Leaders who take organizational conversation seriously know when to stop talking and start listening. Few behaviors enhance conversational intimacy as much as attending to what people say. True attentiveness signals respect for people of all ranks and roles, a sense of curiosity, and even a degree of humility.

Here is a powerful example of listening well in action:

Duke Energy’s president and CEO, James E. Rogers, instituted a series of what he called “listening sessions” when he was the CEO and chairman of Cinergy (which later merged with Duke). Meeting with groups of 90 to 100 managers in three-hour sessions, he invited participants to raise any pressing issues. Through these discussions he gleaned information that might otherwise have escaped his attention. At one session, for example, he heard from a group of supervisors about a problem related to uneven compensation. “You know how long it would have taken for that to bubble up in the organization?” he asks. Having heard directly from those affected by the problem, he could instruct his HR department to find a solution right away.

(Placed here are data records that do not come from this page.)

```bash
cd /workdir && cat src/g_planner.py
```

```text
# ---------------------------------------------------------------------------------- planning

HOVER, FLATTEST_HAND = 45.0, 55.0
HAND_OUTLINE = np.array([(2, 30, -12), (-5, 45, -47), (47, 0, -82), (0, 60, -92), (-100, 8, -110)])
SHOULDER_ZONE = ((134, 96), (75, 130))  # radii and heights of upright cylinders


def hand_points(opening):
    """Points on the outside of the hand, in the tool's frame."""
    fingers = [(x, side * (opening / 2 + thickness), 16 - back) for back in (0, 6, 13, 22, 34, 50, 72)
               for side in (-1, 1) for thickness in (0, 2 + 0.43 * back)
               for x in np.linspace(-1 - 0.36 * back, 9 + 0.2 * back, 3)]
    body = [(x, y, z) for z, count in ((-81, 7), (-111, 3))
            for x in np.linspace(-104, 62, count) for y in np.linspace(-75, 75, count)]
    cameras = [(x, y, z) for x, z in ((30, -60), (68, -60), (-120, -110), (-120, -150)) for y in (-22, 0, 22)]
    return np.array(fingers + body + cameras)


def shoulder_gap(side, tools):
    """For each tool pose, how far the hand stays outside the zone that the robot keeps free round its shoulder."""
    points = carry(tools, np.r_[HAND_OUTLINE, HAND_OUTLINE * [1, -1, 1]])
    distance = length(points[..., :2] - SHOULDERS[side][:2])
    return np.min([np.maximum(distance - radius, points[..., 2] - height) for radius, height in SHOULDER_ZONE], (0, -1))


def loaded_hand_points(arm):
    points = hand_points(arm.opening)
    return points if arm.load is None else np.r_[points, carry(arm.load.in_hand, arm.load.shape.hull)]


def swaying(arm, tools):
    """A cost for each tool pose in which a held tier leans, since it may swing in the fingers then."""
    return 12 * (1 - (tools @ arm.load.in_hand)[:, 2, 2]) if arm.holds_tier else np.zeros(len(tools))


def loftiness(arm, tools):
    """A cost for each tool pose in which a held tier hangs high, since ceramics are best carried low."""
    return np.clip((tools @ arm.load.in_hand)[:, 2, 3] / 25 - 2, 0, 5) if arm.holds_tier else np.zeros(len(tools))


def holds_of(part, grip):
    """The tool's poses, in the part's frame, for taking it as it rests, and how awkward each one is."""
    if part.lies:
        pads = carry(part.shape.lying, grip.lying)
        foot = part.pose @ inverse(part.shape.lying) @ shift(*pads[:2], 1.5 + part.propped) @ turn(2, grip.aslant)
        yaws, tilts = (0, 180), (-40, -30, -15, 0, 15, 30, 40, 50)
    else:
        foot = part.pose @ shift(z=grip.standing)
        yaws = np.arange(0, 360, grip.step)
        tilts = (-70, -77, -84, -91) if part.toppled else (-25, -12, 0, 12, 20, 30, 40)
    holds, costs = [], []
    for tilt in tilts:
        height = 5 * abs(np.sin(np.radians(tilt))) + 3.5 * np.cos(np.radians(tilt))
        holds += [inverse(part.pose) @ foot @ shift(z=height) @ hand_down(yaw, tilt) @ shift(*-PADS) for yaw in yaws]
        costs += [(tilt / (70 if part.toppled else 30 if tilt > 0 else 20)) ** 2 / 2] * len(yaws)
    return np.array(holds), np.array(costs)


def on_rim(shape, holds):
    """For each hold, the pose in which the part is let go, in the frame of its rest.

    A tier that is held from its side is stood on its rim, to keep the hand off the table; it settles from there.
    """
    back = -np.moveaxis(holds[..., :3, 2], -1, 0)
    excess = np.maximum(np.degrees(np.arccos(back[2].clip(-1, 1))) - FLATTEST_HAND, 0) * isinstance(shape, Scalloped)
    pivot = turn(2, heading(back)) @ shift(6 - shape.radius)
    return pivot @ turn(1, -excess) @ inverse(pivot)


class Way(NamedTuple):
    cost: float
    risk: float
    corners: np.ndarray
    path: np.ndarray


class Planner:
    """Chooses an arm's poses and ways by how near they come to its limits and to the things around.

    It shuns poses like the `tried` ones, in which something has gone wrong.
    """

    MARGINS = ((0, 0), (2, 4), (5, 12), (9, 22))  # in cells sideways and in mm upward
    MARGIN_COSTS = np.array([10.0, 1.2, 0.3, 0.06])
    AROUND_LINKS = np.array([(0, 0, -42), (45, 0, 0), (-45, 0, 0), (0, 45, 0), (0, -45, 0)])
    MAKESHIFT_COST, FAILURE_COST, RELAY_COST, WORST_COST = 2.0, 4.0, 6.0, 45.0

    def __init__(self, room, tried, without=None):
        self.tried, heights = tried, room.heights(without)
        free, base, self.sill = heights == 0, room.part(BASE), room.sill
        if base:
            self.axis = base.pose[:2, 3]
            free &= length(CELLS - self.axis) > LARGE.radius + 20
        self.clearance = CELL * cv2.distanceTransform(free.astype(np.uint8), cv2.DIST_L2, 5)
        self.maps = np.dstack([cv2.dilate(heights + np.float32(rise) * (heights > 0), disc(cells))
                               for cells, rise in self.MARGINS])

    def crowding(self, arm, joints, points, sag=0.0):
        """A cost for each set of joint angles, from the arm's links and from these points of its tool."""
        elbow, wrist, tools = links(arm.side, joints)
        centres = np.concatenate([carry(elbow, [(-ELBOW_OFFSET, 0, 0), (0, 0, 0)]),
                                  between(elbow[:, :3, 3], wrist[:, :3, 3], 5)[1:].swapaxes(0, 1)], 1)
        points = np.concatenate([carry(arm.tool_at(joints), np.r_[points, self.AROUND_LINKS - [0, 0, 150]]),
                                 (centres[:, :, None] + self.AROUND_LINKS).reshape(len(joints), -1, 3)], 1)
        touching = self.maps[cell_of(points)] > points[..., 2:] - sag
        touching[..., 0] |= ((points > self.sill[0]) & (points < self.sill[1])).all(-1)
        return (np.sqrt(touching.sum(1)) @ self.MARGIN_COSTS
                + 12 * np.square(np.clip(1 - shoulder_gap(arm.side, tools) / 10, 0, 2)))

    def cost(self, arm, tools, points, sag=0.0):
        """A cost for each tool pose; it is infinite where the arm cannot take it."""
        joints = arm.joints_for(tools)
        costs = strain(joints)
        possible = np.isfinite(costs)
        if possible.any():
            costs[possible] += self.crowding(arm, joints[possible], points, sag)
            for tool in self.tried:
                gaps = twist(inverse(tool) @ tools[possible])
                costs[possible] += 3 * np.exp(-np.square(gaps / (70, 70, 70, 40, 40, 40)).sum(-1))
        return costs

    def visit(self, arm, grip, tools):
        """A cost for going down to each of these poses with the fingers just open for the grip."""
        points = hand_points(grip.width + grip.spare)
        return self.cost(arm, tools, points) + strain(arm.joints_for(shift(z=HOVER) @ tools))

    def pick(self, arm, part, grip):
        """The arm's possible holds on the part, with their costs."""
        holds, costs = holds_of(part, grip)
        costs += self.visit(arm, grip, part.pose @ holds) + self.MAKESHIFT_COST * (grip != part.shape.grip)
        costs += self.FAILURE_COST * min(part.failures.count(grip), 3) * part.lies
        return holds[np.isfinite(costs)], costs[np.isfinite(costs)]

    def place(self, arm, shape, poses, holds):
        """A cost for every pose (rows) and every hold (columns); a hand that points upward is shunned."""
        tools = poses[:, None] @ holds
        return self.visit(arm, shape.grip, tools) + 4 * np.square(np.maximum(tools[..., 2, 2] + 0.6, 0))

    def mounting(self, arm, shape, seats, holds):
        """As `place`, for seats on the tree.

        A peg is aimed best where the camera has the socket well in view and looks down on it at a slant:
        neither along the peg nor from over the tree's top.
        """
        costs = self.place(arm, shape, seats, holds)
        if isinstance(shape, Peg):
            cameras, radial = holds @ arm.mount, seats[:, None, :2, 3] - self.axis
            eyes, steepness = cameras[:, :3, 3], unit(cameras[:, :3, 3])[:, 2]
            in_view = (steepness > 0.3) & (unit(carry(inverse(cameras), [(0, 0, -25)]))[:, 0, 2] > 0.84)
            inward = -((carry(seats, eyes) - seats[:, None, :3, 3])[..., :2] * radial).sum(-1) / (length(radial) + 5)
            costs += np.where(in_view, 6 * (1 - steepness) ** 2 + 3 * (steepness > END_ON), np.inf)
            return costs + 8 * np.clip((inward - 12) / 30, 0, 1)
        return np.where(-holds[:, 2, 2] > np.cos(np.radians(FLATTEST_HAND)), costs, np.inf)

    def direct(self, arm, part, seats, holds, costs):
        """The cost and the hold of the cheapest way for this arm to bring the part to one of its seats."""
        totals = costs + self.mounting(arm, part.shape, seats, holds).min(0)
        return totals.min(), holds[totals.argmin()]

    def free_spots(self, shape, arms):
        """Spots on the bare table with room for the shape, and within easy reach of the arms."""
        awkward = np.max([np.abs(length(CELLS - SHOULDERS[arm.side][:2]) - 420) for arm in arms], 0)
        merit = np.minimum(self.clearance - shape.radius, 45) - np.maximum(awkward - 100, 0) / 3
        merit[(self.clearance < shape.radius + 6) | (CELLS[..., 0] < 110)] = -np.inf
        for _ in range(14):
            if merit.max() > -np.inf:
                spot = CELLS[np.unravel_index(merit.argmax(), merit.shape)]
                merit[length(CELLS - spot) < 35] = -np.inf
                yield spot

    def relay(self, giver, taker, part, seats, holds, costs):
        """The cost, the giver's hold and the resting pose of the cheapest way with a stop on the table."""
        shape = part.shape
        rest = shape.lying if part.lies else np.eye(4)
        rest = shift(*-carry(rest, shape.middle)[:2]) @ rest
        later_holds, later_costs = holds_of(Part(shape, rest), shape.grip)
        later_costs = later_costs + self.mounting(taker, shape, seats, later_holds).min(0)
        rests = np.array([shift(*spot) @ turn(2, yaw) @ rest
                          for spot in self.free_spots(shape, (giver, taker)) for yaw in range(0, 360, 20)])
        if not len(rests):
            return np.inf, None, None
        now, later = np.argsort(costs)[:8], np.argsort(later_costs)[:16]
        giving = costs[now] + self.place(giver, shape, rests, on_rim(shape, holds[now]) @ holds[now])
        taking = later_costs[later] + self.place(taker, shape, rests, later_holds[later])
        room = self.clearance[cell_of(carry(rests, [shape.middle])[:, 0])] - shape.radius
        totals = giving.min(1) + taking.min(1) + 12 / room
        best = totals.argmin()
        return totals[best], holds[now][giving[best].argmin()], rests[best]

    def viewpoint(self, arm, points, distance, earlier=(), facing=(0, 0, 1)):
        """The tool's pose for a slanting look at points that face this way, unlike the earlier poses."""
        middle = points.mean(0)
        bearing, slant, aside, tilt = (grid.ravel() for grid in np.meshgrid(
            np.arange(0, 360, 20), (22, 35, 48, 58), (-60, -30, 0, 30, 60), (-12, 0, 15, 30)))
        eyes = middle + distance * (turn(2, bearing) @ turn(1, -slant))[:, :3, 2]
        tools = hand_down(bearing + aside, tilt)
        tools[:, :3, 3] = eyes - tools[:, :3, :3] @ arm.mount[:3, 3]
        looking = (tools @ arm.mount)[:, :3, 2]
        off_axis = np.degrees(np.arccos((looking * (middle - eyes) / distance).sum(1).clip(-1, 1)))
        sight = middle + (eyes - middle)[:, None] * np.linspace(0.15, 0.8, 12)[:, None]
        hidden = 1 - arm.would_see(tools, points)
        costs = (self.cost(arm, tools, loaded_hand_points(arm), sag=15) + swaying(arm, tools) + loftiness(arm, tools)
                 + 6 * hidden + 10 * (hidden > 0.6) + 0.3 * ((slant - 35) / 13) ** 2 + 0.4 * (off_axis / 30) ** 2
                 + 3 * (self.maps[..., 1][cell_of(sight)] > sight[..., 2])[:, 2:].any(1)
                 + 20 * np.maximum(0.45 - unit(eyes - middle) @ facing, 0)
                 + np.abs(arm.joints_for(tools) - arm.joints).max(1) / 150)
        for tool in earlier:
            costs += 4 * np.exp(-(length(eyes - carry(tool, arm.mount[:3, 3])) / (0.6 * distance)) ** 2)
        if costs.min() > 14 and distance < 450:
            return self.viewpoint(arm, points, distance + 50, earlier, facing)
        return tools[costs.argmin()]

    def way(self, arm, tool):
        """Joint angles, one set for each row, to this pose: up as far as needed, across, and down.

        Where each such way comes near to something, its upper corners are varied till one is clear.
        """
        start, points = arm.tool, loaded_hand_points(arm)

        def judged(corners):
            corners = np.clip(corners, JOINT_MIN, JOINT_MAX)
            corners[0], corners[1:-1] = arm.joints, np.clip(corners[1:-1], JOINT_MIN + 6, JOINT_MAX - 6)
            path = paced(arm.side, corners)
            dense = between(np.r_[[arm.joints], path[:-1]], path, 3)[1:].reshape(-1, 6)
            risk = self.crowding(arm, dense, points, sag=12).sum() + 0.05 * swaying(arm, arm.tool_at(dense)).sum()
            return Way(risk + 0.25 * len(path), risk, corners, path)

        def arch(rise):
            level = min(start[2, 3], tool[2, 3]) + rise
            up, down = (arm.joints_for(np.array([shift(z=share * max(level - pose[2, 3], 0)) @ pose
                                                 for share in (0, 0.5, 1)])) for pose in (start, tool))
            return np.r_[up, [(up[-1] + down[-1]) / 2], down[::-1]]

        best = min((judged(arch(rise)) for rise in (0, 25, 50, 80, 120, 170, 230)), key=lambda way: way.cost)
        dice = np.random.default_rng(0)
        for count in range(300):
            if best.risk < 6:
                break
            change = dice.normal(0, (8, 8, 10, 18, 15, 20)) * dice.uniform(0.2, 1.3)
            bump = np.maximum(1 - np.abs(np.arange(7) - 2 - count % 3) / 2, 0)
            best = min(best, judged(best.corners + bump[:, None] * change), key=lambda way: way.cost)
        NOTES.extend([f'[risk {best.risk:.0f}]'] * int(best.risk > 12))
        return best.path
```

In conclusion, conversation goes on in every company, whether you recognize it or not. That has always been the case, but today the conversation has the potential to spread well beyond your walls, and it’s largely out of your control. Smart leaders find ways to use conversation—to manage the flow of information in an honest, open fashion. One-way broadcast messaging is a relic, and slick marketing materials have as little effect on employees as they do on customers. But people will listen to communication that is intimate, interactive, inclusive, and intentional.